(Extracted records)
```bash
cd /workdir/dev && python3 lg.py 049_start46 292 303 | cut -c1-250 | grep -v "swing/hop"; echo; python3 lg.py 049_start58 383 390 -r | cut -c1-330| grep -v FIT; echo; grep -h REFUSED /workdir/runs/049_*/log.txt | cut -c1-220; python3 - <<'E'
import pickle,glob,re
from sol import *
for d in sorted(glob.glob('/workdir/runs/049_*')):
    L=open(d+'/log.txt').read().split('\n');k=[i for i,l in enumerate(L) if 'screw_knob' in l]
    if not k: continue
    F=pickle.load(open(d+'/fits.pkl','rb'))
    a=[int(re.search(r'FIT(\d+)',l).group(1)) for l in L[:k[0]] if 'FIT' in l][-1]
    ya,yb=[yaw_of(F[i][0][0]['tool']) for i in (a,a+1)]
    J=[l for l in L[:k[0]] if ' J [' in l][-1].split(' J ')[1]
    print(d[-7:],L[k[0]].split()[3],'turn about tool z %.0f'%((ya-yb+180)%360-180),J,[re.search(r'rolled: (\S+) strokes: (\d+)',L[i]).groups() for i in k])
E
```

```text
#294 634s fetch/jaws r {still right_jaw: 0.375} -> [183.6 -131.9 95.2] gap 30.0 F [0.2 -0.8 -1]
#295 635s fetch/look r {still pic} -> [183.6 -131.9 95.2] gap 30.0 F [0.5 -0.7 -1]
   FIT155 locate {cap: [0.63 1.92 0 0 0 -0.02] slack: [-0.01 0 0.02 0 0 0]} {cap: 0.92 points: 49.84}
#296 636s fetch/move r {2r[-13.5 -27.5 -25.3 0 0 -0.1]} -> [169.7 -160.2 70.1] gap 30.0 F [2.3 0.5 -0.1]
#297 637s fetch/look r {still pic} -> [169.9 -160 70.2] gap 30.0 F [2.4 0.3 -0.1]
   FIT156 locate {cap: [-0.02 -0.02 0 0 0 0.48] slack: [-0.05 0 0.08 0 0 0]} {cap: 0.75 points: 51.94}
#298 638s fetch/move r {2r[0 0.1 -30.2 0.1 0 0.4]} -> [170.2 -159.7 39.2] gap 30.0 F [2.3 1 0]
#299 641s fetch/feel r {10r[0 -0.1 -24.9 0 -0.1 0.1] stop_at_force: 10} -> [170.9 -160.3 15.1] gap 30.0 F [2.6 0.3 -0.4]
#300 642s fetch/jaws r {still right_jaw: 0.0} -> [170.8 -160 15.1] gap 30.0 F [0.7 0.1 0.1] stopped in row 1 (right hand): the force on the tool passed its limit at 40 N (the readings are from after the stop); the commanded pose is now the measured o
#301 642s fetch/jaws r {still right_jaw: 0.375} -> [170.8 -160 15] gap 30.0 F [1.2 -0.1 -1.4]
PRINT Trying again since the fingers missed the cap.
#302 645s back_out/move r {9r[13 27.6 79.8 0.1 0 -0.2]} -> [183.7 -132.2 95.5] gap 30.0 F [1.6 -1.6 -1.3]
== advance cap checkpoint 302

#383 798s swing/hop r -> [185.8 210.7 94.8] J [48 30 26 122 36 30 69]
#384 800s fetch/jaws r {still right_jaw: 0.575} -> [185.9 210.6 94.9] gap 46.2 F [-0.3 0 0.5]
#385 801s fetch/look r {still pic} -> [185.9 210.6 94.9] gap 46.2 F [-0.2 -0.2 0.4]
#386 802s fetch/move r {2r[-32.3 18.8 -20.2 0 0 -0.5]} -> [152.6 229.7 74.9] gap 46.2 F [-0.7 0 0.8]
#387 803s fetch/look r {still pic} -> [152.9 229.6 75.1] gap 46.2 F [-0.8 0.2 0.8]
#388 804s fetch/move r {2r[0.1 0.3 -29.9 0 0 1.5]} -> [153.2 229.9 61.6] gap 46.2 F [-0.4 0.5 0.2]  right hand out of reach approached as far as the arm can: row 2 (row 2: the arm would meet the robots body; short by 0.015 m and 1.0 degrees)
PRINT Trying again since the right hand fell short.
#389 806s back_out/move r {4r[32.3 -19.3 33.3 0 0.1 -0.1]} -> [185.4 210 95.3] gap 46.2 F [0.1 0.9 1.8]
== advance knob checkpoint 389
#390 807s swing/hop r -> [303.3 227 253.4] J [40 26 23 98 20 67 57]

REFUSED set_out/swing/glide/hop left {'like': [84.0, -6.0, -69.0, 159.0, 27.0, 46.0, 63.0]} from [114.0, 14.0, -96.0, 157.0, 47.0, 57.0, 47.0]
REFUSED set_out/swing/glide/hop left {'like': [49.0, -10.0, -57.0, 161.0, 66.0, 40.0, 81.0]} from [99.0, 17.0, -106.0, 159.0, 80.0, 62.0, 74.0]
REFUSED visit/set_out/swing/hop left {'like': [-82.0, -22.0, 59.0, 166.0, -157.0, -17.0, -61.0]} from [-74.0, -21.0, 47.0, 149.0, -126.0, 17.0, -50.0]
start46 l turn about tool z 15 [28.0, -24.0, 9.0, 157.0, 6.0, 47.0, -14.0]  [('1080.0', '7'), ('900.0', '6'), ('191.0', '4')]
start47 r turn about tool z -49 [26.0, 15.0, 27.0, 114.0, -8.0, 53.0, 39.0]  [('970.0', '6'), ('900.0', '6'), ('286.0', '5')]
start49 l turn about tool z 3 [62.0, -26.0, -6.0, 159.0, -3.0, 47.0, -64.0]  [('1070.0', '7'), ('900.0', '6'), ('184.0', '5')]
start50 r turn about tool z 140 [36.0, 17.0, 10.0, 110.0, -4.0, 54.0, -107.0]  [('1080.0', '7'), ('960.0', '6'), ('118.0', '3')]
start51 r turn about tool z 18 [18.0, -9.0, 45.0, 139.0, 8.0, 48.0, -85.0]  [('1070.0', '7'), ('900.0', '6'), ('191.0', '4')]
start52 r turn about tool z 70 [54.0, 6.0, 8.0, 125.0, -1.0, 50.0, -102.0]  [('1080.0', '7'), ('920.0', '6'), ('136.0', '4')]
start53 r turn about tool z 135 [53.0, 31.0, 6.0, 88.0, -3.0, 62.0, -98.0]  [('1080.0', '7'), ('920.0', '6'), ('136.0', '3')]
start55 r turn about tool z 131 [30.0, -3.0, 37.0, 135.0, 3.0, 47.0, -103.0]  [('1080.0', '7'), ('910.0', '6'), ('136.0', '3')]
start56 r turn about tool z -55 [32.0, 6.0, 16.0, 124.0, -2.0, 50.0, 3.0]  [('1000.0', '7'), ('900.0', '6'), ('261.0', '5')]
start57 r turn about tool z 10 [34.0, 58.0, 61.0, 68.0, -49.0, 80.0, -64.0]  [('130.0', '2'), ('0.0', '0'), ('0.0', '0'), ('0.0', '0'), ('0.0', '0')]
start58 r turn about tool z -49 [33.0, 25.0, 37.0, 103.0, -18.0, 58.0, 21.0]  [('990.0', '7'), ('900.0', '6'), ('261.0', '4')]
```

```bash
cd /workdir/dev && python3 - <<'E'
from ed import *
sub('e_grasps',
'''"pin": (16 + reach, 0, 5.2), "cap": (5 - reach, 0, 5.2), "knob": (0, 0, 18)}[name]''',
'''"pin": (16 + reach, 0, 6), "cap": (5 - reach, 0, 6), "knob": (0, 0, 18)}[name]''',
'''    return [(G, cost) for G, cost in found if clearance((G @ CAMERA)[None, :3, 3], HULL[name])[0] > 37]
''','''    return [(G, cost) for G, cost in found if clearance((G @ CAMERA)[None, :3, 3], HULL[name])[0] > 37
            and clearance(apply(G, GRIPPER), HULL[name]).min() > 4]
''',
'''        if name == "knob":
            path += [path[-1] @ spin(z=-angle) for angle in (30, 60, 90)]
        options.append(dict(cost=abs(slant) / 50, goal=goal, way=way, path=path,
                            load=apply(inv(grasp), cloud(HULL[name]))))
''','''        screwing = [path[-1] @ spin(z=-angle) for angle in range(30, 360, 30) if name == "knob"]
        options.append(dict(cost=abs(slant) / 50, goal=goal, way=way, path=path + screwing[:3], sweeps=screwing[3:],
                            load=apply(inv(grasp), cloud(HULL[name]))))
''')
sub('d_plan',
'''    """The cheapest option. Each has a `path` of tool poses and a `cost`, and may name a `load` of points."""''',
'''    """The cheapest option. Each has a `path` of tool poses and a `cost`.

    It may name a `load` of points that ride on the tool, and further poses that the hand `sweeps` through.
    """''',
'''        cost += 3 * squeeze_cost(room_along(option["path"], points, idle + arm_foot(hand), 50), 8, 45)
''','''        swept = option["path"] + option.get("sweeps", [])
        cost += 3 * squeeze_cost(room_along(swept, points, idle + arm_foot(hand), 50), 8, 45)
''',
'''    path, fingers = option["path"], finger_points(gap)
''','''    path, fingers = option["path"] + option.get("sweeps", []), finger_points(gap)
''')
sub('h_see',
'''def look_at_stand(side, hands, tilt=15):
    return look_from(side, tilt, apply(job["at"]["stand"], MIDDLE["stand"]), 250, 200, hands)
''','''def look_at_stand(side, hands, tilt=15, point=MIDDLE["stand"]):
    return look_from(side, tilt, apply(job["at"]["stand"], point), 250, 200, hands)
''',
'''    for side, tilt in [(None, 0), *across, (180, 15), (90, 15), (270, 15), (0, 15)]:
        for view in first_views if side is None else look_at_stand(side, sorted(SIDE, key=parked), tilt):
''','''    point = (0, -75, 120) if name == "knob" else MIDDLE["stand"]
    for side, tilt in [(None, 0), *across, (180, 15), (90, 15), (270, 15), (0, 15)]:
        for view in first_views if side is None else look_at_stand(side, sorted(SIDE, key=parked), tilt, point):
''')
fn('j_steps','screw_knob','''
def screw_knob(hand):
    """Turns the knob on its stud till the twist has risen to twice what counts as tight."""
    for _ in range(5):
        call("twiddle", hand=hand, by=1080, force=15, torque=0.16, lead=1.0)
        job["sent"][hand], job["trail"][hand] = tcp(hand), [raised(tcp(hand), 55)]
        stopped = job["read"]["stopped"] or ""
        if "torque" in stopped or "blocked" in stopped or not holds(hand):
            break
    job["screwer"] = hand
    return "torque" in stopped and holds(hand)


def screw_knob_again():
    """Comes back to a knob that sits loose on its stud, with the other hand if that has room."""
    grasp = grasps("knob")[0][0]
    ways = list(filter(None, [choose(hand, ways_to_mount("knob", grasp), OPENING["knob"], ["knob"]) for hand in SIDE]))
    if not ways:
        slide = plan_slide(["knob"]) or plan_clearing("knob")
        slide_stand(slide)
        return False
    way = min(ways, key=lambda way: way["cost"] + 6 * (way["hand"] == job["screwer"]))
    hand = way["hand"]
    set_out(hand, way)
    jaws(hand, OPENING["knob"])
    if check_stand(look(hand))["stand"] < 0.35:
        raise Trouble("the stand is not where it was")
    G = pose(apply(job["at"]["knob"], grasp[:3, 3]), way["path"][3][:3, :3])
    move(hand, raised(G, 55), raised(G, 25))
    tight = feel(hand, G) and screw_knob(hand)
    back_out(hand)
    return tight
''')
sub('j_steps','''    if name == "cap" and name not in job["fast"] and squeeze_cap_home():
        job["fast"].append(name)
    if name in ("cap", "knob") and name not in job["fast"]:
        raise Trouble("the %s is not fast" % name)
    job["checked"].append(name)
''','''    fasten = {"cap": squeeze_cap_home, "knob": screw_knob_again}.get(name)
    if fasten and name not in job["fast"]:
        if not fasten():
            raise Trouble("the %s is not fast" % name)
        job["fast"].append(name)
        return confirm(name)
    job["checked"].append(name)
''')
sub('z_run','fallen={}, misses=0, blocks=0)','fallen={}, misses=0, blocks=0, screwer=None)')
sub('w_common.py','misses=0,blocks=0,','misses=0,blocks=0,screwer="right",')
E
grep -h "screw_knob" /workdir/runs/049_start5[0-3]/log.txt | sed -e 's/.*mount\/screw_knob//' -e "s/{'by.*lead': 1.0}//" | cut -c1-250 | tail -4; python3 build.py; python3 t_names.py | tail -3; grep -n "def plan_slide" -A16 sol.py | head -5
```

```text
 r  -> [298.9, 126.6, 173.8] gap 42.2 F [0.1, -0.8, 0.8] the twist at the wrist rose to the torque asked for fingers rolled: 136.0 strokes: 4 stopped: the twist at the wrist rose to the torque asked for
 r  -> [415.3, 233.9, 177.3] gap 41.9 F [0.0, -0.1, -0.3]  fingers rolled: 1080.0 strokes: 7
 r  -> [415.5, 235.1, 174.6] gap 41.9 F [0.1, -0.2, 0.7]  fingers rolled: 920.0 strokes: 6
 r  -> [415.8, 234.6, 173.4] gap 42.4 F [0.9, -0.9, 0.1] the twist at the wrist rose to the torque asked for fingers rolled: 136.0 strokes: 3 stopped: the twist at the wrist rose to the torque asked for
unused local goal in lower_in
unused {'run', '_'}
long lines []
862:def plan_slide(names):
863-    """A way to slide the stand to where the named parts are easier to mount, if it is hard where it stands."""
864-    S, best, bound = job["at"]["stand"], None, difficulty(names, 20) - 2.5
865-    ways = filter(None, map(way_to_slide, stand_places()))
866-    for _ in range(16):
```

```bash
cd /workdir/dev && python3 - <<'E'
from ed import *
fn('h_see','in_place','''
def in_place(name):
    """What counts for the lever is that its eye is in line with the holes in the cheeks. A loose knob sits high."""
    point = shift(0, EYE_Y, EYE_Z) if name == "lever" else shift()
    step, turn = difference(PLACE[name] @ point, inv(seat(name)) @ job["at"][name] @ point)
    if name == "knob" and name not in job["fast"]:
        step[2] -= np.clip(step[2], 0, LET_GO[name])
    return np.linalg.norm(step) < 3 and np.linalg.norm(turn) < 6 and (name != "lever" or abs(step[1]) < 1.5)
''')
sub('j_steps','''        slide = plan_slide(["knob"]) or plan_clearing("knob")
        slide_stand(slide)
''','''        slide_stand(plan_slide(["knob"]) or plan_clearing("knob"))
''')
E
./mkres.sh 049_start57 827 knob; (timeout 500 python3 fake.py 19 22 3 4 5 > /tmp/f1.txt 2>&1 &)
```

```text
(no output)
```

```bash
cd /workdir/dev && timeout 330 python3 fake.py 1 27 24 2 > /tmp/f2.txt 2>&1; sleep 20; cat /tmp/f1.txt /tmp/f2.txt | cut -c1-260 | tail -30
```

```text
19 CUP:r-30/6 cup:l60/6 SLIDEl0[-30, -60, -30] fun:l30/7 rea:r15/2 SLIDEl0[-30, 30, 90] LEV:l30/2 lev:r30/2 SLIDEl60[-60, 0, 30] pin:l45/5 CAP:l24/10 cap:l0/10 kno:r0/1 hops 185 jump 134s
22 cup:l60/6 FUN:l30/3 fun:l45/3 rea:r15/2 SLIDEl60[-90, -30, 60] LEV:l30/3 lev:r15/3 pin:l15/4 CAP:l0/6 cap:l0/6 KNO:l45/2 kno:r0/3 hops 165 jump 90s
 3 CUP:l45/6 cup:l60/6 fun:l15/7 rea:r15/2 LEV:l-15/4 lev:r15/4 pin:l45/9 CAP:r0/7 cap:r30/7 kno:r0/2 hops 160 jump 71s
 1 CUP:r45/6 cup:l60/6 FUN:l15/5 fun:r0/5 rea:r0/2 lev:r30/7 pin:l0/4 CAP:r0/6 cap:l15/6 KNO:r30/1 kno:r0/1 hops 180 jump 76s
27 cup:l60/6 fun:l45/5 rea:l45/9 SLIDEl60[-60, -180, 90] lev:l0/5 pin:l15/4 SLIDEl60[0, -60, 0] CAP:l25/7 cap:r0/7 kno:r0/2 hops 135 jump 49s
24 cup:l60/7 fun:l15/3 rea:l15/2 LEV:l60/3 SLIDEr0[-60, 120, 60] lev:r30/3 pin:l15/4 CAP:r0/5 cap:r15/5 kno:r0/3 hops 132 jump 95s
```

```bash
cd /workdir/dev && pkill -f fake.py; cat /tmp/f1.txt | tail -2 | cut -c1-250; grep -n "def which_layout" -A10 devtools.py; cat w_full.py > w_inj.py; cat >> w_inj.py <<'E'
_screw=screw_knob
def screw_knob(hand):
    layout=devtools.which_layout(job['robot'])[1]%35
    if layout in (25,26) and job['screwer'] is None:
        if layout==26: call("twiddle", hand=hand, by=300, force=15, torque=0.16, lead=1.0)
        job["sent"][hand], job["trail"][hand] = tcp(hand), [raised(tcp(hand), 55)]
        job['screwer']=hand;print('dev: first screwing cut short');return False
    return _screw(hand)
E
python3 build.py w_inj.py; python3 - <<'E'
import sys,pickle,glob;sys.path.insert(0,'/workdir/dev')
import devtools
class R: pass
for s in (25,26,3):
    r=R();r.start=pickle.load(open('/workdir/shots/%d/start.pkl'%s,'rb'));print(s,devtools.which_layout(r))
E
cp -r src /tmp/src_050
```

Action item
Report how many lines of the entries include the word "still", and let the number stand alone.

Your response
8